Starbucks Corp. was recently upgraded to buy from neutral at BTIG, as analysts anticipate declining coronavirus infections, restaurant re-openings, and federal stimulus cash that will hit consumer bank accounts. If the stock climbs, the move could help consumer discretionary ETFs as well.
While the capital markets company maintained its $130 price target, BTIG noted that the re-openings are occurring “faster than expected,” and it expects same-store sales to improve throughout 2021 as a result.

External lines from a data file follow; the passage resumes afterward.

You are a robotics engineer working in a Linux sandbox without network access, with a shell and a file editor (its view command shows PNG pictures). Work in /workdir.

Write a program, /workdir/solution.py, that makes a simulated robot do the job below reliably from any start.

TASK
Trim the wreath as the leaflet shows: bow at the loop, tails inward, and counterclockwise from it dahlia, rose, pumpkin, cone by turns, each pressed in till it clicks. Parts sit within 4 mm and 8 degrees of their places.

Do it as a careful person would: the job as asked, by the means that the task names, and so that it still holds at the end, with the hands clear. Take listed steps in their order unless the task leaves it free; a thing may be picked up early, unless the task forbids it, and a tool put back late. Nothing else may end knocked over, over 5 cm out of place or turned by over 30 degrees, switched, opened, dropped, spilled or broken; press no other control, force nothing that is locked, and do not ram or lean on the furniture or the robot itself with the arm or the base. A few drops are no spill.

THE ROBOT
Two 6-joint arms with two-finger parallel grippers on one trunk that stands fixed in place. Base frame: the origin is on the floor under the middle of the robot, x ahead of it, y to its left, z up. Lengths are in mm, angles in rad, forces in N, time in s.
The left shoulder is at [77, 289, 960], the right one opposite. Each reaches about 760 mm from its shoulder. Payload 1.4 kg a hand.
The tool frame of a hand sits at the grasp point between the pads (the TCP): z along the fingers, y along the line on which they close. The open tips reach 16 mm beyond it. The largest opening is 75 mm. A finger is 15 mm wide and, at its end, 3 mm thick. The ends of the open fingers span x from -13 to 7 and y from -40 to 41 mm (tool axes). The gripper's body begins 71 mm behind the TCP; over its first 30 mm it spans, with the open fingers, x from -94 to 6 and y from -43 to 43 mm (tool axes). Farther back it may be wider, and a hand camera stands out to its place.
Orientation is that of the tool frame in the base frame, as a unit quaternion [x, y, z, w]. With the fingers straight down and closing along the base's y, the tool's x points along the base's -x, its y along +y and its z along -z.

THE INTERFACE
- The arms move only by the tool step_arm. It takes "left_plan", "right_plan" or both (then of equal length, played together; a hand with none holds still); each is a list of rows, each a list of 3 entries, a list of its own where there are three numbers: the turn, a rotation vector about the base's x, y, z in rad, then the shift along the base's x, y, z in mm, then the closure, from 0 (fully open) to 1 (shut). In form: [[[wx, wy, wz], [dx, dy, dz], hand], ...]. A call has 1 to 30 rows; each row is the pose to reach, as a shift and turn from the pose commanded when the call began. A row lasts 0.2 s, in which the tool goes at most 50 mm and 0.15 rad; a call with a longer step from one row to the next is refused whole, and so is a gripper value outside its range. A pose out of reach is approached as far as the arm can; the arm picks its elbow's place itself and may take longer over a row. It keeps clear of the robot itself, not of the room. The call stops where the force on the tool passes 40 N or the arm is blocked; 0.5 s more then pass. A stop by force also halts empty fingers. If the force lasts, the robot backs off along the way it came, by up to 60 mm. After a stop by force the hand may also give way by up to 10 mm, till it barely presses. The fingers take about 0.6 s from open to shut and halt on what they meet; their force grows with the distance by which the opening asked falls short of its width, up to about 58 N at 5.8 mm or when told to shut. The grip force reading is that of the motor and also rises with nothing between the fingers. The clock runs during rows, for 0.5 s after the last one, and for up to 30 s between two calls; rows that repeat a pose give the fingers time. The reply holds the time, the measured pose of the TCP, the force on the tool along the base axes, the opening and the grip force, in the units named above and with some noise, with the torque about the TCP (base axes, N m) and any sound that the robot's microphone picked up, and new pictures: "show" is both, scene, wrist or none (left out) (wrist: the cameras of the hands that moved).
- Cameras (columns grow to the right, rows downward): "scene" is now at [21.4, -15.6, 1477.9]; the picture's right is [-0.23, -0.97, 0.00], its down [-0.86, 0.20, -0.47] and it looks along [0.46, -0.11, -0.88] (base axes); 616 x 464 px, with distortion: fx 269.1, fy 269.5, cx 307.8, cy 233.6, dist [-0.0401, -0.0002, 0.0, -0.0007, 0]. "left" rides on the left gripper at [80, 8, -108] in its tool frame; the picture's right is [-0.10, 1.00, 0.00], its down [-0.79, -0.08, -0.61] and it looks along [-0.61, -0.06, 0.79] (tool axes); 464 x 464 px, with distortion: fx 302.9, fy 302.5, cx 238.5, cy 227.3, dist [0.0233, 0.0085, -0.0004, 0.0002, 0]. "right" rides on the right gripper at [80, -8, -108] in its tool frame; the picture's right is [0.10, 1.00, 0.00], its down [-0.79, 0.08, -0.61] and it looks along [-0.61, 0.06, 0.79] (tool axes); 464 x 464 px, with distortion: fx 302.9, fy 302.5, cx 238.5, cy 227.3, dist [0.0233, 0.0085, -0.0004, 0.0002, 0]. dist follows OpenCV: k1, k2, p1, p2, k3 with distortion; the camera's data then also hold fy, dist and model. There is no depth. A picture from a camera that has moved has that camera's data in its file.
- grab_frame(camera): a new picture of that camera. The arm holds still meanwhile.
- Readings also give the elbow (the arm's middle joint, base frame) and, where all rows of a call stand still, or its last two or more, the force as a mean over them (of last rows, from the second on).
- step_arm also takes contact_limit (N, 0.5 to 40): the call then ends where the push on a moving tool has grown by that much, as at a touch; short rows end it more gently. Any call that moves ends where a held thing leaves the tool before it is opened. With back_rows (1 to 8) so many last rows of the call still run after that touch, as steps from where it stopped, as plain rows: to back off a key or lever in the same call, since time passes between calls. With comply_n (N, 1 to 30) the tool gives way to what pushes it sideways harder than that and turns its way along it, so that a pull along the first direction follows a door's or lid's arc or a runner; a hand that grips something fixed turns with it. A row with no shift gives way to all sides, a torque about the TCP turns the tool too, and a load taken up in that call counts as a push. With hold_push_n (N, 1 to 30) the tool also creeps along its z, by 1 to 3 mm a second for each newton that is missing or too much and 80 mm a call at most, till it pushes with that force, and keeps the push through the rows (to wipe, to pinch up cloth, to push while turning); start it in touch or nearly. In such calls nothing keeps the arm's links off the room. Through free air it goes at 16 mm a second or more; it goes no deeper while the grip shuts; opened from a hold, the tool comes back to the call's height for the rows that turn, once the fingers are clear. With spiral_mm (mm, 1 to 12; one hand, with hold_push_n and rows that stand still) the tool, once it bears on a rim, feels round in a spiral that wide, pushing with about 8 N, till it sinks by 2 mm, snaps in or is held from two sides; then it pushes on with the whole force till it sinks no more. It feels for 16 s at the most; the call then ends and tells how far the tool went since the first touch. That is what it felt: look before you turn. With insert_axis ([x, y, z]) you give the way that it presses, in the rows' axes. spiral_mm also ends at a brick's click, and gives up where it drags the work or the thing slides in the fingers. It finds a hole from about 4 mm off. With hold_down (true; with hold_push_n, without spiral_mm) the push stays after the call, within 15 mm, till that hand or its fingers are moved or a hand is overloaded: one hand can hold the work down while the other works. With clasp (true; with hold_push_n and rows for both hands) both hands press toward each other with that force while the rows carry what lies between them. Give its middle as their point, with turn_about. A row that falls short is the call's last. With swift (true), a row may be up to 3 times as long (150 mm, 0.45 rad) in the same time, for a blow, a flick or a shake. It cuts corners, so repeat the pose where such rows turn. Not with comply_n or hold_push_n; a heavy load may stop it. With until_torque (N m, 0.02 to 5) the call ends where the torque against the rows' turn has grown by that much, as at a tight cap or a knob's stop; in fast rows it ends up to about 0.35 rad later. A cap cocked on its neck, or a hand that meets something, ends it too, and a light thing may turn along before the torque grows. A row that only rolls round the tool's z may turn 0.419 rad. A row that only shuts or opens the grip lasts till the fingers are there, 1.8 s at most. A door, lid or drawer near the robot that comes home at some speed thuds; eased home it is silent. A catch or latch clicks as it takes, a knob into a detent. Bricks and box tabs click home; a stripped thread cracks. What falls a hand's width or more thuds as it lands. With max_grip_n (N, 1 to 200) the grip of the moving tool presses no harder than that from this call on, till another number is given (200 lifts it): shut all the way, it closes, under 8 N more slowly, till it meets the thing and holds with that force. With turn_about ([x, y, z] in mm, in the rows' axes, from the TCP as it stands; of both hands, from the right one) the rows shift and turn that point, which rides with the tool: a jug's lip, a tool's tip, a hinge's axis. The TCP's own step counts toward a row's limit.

“The combination of unfolding economic recovery, earnings upside and broad geographic profile leads us to become more positive on shares and upgrade accordingly,” wrote analysts led by Peter Saleh.
With new customers potentially coming in the door, Starbucks plans to begin testing Cold Pressed Espresso in some cafes by the end of the year, as consumers typically stick to cold drinks for their caffeine jolt.
Cold beverages, which are especially popular with younger consumers, have been pivotal in growing the chain’s same-store sales in recent years. In the last three years, consumers have spent more than $1 billion on Starbucks’ cold drinks.
“More than 50% of the beverages that we sell at Starbucks are cold,” CEO Kevin Johnson told Kate Rogers in an interview on CNBC’s “Halftime Report” on Wednesday.
Johnson believes that after the pandemic dies down, consumers will seek out more social interaction. The CEO does recognize customers will also likely still be using drive-thru lanes or mobile ordering to purchase caffeinated beverages.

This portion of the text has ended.